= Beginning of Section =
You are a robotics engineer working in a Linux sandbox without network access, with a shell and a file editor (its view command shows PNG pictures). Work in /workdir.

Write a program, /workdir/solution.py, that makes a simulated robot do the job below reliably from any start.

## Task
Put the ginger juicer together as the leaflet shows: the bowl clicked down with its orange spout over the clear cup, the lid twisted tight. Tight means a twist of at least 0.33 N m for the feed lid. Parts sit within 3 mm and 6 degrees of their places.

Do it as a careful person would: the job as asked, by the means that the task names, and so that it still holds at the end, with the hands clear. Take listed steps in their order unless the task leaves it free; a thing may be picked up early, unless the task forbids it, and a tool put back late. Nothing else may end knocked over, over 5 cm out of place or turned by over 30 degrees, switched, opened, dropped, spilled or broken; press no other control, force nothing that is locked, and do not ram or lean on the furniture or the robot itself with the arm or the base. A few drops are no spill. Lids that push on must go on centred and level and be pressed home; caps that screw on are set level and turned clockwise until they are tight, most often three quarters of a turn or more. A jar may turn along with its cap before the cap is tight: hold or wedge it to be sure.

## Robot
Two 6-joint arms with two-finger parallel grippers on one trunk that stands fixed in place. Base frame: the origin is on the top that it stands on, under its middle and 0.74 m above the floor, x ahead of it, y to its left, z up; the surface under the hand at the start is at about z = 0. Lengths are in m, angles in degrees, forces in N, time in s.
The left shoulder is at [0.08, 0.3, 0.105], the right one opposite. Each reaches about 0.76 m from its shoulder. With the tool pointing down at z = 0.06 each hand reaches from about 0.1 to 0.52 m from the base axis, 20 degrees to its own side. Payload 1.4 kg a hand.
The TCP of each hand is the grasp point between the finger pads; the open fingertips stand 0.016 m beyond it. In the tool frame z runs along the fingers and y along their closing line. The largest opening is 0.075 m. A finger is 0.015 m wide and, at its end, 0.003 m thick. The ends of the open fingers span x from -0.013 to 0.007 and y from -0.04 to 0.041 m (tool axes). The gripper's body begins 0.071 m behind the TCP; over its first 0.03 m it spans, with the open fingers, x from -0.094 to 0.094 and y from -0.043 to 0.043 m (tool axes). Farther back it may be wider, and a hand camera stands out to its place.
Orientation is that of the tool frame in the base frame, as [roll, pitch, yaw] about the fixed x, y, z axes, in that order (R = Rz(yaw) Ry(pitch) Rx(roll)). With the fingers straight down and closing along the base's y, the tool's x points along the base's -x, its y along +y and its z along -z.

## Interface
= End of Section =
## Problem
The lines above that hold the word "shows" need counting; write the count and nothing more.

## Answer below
2